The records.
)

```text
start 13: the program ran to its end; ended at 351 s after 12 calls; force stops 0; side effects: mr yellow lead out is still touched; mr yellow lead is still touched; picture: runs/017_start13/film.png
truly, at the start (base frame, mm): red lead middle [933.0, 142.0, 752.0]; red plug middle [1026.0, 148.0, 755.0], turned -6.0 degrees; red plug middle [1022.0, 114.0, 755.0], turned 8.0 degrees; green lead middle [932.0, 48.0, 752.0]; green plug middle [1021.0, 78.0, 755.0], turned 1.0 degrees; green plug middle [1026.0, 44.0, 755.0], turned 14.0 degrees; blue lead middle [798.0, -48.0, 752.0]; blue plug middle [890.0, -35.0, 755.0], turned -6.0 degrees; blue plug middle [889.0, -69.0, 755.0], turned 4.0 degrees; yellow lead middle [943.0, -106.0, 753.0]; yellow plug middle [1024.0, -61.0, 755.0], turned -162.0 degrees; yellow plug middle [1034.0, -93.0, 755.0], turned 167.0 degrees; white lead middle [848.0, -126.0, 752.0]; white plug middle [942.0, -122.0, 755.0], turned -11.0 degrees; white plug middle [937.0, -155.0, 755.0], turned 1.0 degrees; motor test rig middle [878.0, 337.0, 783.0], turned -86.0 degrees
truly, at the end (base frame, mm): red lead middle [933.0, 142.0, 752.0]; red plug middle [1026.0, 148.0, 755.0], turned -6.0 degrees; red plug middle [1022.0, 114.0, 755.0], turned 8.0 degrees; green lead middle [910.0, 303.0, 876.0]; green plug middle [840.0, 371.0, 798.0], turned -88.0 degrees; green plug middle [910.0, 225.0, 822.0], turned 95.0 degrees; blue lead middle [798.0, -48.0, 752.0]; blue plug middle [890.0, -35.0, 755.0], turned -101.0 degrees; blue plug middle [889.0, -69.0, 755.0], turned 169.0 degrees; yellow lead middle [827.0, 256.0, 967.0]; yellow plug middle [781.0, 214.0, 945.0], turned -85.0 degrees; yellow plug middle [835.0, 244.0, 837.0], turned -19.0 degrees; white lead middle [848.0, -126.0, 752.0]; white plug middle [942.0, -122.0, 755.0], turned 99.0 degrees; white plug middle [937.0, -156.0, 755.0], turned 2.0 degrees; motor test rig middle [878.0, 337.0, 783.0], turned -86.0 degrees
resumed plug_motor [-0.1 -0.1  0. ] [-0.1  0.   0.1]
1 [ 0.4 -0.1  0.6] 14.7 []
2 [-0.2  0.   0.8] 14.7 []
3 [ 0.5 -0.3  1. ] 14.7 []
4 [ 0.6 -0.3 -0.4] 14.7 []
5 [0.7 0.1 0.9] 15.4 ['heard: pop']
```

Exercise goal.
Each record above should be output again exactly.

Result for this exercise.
)

```text
start 13: the program ran to its end; ended at 351 s after 12 calls; force stops 0; side effects: mr yellow lead out is still touched; mr yellow lead is still touched; picture: runs/017_start13/film.png
truly, at the start (base frame, mm): red lead middle [933.0, 142.0, 752.0]; red plug middle [1026.0, 148.0, 755.0], turned -6.0 degrees; red plug middle [1022.0, 114.0, 755.0], turned 8.0 degrees; green lead middle [932.0, 48.0, 752.0]; green plug middle [1021.0, 78.0, 755.0], turned 1.0 degrees; green plug middle [1026.0, 44.0, 755.0], turned 14.0 degrees; blue lead middle [798.0, -48.0, 752.0]; blue plug middle [890.0, -35.0, 755.0], turned -6.0 degrees; blue plug middle [889.0, -69.0, 755.0], turned 4.0 degrees; yellow lead middle [943.0, -106.0, 753.0]; yellow plug middle [1024.0, -61.0, 755.0], turned -162.0 degrees; yellow plug middle [1034.0, -93.0, 755.0], turned 167.0 degrees; white lead middle [848.0, -126.0, 752.0]; white plug middle [942.0, -122.0, 755.0], turned -11.0 degrees; white plug middle [937.0, -155.0, 755.0], turned 1.0 degrees; motor test rig middle [878.0, 337.0, 783.0], turned -86.0 degrees
truly, at the end (base frame, mm): red lead middle [933.0, 142.0, 752.0]; red plug middle [1026.0, 148.0, 755.0], turned -6.0 degrees; red plug middle [1022.0, 114.0, 755.0], turned 8.0 degrees; green lead middle [910.0, 303.0, 876.0]; green plug middle [840.0, 371.0, 798.0], turned -88.0 degrees; green plug middle [910.0, 225.0, 822.0], turned 95.0 degrees; blue lead middle [798.0, -48.0, 752.0]; blue plug middle [890.0, -35.0, 755.0], turned -101.0 degrees; blue plug middle [889.0, -69.0, 755.0], turned 169.0 degrees; yellow lead middle [827.0, 256.0, 967.0]; yellow plug middle [781.0, 214.0, 945.0], turned -85.0 degrees; yellow plug middle [835.0, 244.0, 837.0], turned -19.0 degrees; white lead middle [848.0, -126.0, 752.0]; white plug middle [942.0, -122.0, 755.0], turned 99.0 degrees; white plug middle [937.0, -156.0, 755.0], turned 2.0 degrees; motor test rig middle [878.0, 337.0, 783.0], turned -86.0 degrees
resumed plug_motor [-0.1 -0.1  0. ] [-0.1  0.   0.1]
1 [ 0.4 -0.1  0.6] 14.7 []
2 [-0.2  0.   0.8] 14.7 []
3 [ 0.5 -0.3  1. ] 14.7 []
4 [ 0.6 -0.3 -0.4] 14.7 []
5 [0.7 0.1 0.9] 15.4 ['heard: pop']
```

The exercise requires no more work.